The Responding to Climate Change Channel is delighted to welcome Emma Archer and Johan Lilliestam as a Channel Editors!

The Responding to Climate Change Channel highlights research efforts from a range of disciplines focused on understanding, evaluating, predicting, mitigating, and adapting to the causes and effects of the changing climate. Joining Channel Editors Juan Antonio Añel, Vanesa Magar and João Miguel Dias, Emma will bring her expertise in climate variability with a focus on drylands, while Johan will bring his expertise in renewable energy policies and strategies to the team.

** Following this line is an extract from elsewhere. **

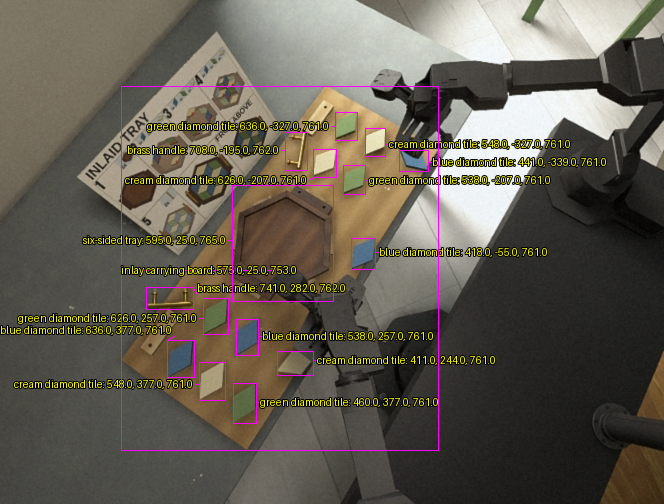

Meet Our New Channel Editors

Emma Archer

I am based at the University of Pretoria in the Department of Geography, Geoinformatics and Meteorology in South Africa. Prior to this appointment, I served for more than a decade as a Principal and Chief Researcher in Natural Resources and the Environment, at the Council for Scientific and Industrial Research (CSIR). A geographer by training, with a research focus on drylands, I have experience throughout the SADC region and Africa. From 2015 to 2018, I served as Co- Chair for the Intergovernmental Platform on Biodiversity and Ecosystem Services (IPBES) Africa Assessment. I have also served as a Coordinating Lead Author (CLA) on the Forests and Water Assessment of the Global Forestry Expert Panels (GFEP), and as a Review Editor on GEO-6. In 2018, I was appointed as a Global Land Programme Fellow. My twitter handle is @EmmaArchervG.

Johan Lilliestam

I am Assistant Professor of Renewable Energy Policy at ETH Zürich, Switzerland, and head the research group with that same name. My research focuses on policies and strategies for the complete decarbonisation of the energy system using only renewables. In this, my team and I conduct problem-driven, interdisciplinary science, rooted in transitions research but drawing on a diverse set of theories and methods, especially from the social sciences. At the ETH, we are supported by a grant from the European Research Council for our work on interactions and policy mixes for the energy transition. In addition, we work intensively on policies to support the development and deployment of immature renewable energy technologies, in particular concentrating solar power. A further emerging focus of our work is on the use(fulness) of energy models and ways to make them more appropriate tools for policy advice.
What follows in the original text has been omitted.